Posted Wed November 16, 2022 11:58amReport post

So sorry if TMI but just after advice from people who have stayed with their partner, on having a sex life after this.
I now have this image that all sex is dirty. Of course I know it's not, but he's spoilt it for us and I don't know how we can get that back.
If we try something new, even if I wear new underwear I'm thinking along the lines of will he want more, will he become desensitised and want more extravagant things which of course led him down that rabbit hole.
So I'm just not doing it and the longer it is, the more of a problem it's becoming in my head. He hasn't said anything or asking for it, he's been very reassuring that things will get better and how sorry he is x

Bitterbean

Member since
December 2021

634 posts

Posted Wed November 16, 2022 1:45pmReport post

Jayjay, no advice, just that my personal experience is this has ruined this for me, with him or indeed with anyone else. :(

Confused&worried

Member since
June 2022

326 posts

Posted Wed November 16, 2022 3:39pmReport post

This is one of the main reasons that I don't think my relationship will survive. Prior to this our differing labido's caused tension. Now I don't know if I will ever want intimacy again.

Jayjay

Member since
December 2021

695 posts

Posted Wed November 16, 2022 5:55pmReport post

Thanks both. That's exactly what I thought. Guess I'm not alone and I don't know if we can survive either x

Em_bean

Member since
September 2022

38 posts

Posted Wed November 16, 2022 5:59pmReport post

I'm pans**ual non binary person and even before this I said if me and my partner split I'd never date a cis man again.

Orchid94

Member since
July 2021

98 posts

Posted Wed November 16, 2022 9:46pmReport post

Hi Jayjay,

I wasn't sure whether to comment on your post but I just wanted to share a different opinion in case it's what you want and and hope for - to be intimate with your partner again.

We are still in limbo but my partner and I maintain a healthy sex life and (un)surprisingly it is now better than before. I too had similar questions to you, if not worse, especially after the first time where I overthought every touch. I would stress that it is important to be in the right headspace before being intimate.

What has really saved us though were listening to a relationship podcast - Sam Tielemans. He mainly discusses betrayal as a result of pornography addiction but the thoughts/feelings still apply. I think two podcasts which would really help are: How to resolve her fears that prevent affection and, can sex with a spouse trigger pornography addiction? As he counsels couples, I find his podcasts to be supportive of women but also non-judgemental towards men (typically speaking). X

Edited Wed November 16, 2022 9:53pm

Jayjay

Member since
December 2021

695 posts

Posted Wed November 16, 2022 10:16pmReport post

Thanks Orchid I'll check them out x

Dawn14

Member since
June 2021

472 posts

Posted Thu November 17, 2022 12:05amReport post

Hi Jayjay,

Whilst I no its your post Jayjay I just want to sat thank you to orchid, because I am feeling like I am abnormal because my sex life is better than before, I think it's because we are living apart so we get it when we can, SORRY TMI but I see others who seem to be struggling I feel like there is something wrong with me.

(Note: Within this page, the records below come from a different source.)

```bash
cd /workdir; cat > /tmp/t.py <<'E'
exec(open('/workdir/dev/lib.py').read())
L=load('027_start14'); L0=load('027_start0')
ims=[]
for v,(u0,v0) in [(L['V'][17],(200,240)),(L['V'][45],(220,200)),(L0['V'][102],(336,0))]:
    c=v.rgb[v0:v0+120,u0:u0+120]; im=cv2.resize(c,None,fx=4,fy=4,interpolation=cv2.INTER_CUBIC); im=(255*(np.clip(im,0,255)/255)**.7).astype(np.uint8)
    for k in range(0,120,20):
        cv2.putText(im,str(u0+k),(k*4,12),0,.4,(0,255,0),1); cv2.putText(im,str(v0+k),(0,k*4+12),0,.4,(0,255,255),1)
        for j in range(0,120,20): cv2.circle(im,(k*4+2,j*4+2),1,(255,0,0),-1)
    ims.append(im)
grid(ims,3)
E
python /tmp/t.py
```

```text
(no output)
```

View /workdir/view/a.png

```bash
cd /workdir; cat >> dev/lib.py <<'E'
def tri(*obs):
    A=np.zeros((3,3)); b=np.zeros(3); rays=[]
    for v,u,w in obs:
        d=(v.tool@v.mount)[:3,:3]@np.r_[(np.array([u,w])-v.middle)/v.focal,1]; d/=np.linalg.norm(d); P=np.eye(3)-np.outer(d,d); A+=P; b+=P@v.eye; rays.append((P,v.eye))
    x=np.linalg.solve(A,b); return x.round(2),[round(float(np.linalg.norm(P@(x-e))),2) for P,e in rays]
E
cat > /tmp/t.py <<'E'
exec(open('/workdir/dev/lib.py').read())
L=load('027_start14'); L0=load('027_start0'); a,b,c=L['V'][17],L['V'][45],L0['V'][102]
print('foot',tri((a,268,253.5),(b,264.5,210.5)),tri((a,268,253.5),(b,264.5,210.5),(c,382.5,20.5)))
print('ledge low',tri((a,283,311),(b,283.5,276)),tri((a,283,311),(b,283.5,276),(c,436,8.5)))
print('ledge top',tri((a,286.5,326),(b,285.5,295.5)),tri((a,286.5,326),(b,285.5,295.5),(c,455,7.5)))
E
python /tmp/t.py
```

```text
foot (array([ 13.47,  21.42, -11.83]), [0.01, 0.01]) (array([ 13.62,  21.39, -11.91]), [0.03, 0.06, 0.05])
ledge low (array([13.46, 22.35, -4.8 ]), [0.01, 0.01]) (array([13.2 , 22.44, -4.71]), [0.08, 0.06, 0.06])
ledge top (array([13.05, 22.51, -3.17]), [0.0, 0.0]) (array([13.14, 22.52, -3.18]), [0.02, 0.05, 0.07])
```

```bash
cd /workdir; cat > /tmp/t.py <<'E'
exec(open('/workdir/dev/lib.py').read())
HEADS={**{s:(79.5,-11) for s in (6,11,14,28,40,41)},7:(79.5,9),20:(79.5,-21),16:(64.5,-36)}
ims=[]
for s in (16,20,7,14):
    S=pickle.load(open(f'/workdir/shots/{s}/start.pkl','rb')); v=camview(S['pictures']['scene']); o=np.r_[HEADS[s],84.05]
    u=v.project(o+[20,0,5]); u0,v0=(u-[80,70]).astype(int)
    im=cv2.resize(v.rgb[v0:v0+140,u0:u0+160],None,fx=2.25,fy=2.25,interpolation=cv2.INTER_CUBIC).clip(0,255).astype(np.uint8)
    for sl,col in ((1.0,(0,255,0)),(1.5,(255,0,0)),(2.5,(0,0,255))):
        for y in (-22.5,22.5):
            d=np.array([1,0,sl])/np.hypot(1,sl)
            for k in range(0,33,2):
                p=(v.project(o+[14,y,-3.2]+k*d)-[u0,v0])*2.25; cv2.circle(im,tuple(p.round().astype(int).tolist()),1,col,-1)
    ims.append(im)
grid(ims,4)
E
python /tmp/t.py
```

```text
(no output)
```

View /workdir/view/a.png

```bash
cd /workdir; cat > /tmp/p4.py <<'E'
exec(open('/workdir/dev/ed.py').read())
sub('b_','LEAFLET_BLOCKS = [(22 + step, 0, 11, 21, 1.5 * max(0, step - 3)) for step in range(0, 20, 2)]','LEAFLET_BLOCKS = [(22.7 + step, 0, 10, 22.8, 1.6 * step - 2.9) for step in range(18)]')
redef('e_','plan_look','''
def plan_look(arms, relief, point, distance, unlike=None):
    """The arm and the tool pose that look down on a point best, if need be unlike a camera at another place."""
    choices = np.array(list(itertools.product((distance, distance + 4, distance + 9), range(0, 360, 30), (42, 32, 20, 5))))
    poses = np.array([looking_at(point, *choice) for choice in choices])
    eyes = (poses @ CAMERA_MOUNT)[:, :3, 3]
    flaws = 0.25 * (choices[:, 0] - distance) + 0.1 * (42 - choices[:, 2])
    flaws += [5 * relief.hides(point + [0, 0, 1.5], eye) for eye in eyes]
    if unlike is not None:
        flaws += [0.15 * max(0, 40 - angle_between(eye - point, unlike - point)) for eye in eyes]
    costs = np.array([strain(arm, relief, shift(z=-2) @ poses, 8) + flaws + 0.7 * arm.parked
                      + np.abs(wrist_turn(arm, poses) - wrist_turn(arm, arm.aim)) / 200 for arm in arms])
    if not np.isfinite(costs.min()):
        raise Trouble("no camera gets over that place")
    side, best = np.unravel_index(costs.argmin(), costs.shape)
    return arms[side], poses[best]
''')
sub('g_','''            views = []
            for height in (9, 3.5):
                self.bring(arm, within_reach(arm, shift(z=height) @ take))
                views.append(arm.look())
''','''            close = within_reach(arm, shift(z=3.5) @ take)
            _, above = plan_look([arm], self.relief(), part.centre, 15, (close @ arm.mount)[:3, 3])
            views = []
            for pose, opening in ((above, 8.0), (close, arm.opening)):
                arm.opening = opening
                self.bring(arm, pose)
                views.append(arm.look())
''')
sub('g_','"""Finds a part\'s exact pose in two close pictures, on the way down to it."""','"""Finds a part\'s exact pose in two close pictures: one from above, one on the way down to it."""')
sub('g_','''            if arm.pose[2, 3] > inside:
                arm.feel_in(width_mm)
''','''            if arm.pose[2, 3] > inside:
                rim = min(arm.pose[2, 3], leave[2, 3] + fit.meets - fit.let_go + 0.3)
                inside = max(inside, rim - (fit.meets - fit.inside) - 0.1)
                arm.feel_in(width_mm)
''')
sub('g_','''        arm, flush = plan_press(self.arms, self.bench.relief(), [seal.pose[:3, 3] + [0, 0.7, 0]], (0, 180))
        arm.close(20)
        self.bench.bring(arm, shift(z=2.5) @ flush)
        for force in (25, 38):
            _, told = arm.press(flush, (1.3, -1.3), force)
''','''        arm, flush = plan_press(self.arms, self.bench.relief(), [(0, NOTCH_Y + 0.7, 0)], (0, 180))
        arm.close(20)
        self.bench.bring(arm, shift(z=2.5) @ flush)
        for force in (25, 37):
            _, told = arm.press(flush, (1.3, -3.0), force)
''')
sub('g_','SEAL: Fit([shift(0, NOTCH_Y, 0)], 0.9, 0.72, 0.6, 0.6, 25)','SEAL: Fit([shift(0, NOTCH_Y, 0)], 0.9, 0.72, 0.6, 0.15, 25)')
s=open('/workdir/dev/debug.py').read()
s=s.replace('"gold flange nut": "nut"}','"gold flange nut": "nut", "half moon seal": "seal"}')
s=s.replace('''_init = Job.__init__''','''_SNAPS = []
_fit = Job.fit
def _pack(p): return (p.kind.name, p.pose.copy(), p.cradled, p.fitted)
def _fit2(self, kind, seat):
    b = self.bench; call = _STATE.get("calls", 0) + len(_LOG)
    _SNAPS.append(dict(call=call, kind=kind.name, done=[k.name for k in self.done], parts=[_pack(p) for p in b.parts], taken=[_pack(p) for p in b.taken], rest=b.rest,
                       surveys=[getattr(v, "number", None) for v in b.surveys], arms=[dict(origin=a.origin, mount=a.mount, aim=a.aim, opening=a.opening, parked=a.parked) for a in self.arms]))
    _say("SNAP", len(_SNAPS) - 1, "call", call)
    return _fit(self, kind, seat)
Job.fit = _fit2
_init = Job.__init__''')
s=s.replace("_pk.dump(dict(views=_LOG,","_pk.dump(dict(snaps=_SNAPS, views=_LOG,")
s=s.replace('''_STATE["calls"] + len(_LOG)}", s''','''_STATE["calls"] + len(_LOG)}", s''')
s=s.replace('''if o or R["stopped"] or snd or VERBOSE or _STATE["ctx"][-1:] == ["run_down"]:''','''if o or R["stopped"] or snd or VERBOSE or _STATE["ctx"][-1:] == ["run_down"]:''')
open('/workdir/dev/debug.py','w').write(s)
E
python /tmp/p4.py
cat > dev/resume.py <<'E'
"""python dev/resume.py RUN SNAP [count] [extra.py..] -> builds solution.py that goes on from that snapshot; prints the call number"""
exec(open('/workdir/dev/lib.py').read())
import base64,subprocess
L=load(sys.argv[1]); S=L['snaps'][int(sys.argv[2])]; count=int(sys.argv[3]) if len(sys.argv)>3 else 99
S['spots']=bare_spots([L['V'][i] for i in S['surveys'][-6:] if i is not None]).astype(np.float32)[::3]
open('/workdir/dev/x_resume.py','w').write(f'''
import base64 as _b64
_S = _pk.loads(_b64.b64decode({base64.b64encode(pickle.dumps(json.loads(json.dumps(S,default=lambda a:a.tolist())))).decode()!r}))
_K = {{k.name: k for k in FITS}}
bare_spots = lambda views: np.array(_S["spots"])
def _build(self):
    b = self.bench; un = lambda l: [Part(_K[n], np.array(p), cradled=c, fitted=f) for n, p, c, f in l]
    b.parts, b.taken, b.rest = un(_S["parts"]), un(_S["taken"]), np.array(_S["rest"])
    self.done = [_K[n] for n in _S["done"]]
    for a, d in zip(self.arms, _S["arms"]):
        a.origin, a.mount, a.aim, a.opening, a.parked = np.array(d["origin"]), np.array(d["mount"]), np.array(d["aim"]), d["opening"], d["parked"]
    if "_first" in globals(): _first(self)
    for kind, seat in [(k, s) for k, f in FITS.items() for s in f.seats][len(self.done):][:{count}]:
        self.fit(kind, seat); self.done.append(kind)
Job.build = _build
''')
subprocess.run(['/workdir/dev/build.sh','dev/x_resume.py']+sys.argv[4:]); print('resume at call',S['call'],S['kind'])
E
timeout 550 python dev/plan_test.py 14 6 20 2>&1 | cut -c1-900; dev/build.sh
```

I am sorry u r struggling Jayjay maybe it's because everything was done quite quickly compared to most, maybe u feel that now its all over with u r expected to just move on and that IS NOT THE CASE, I am 2 post sentencing and I still struggle with everything, worrying is he gonna go down that rabbit hole again, granted he only has a phone but we all no that to some that's all u need, again maybe I worry because I can't watch him 24/7.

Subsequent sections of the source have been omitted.